El padre había estado despierto, volviéndose a un lado y a otro, pensando en la fiesta de Navidad, en los regalos y en el árbol con sus velas blancas que había tenido que dejar en la aduana. Al fin creyó haber encontrado una idea que, si daba resultado, haría que el viaje fuera feliz y maravilloso.

–Hijo mío –dijo–, dentro de medía hora será Navidad.

–Oh –dijo la madre, consternada; había esperado que de algún modo el niño lo olvidaría. El rostro del pequeño se iluminó; le temblaron los labios.

–Sí, ya lo sé. ¿Tendré un regalo? ¿Tendré un árbol? Me lo prometieron.

–Sí, sí. todo eso y mucho más –dijo el padre.

–Pero… –empezó a decir la madre.

–Sí –dijo el padre–. Sí, de veras. Todo eso y más, mucho más. Perdón, un momento. Vuelvo pronto.

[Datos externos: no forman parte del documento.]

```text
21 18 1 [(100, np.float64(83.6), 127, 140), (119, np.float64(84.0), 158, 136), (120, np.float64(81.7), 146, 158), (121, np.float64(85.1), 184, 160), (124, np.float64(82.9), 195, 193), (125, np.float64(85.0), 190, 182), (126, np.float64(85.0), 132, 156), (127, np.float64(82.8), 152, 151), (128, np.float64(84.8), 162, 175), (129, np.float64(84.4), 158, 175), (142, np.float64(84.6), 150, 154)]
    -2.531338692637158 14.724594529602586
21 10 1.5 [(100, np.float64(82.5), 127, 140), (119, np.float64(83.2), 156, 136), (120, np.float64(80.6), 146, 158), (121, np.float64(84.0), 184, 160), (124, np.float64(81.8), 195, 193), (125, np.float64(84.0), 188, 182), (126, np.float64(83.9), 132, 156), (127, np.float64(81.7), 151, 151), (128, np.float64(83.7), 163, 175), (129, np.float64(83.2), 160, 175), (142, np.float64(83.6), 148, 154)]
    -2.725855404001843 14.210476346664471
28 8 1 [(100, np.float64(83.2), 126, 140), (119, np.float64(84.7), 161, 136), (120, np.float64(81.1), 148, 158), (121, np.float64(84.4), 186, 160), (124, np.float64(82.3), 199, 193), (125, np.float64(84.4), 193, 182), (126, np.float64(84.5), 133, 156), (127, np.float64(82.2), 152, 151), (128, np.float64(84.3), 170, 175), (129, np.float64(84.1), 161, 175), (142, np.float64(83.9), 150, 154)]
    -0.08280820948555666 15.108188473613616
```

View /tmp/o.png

Los dejó solos unos veinte minutos. Cuando regresó, sonreía.

–Ya es casi la hora.

–¿Me prestas tu reloj? –preguntó el niño.

El padre le prestó su reloj. El niño lo sostuvo entre los dedos mientras el resto de la hora se extinguía en el fuego, el silencio y el imperceptible movimiento del cohete.

–¡Navidad! ¡Ya es Navidad! ¿Dónde está mi regalo?

–Ven, vamos a verlo –dijo el padre, y tomó al niño de la mano.

Salieron de la cabina, cruzaron el pasillo y subieron por una rampa. La madre los seguía.

–No entiendo.

–Ya lo entenderás –dijo el padre–. Hemos llegado.

Se detuvieron frente a una puerta cerrada que daba a una cabina. El padre llamó tres veces y luego dos, empleando un código. La puerta se abrió, llegó luz desde la cabina, y se oyó un murmullo de voces.

–Entra, hijo.

–Está oscuro.

–No tengas miedo, te llevaré de la mano. Entra, mamá.

Entraron en el cuarto y la puerta se cerró; el cuarto realmente estaba muy oscuro. Ante ellos se abría un inmenso ojo de vidrio, el ojo de buey, una ventana de metro y medio de alto por dos de ancho, por la cual podían ver el espacio. El niño se quedó sin aliento, maravillado. Detrás, el padre y la madre contemplaron el espectáculo, y entonces, en la oscuridad del cuarto, varias personas se pusieron a cantar.

–Feliz Navidad, hijo –dijo el padre.

Resonaron los viejos y familiares villancicos; el niño avanzó lentamente y aplastó la nariz contra el frío vidrio del ojo de buey. Y allí se quedó largo rato, simplemente mirando el espacio, la noche profunda y el resplandor, el resplandor de cien mil millones de maravillosas velas blancas.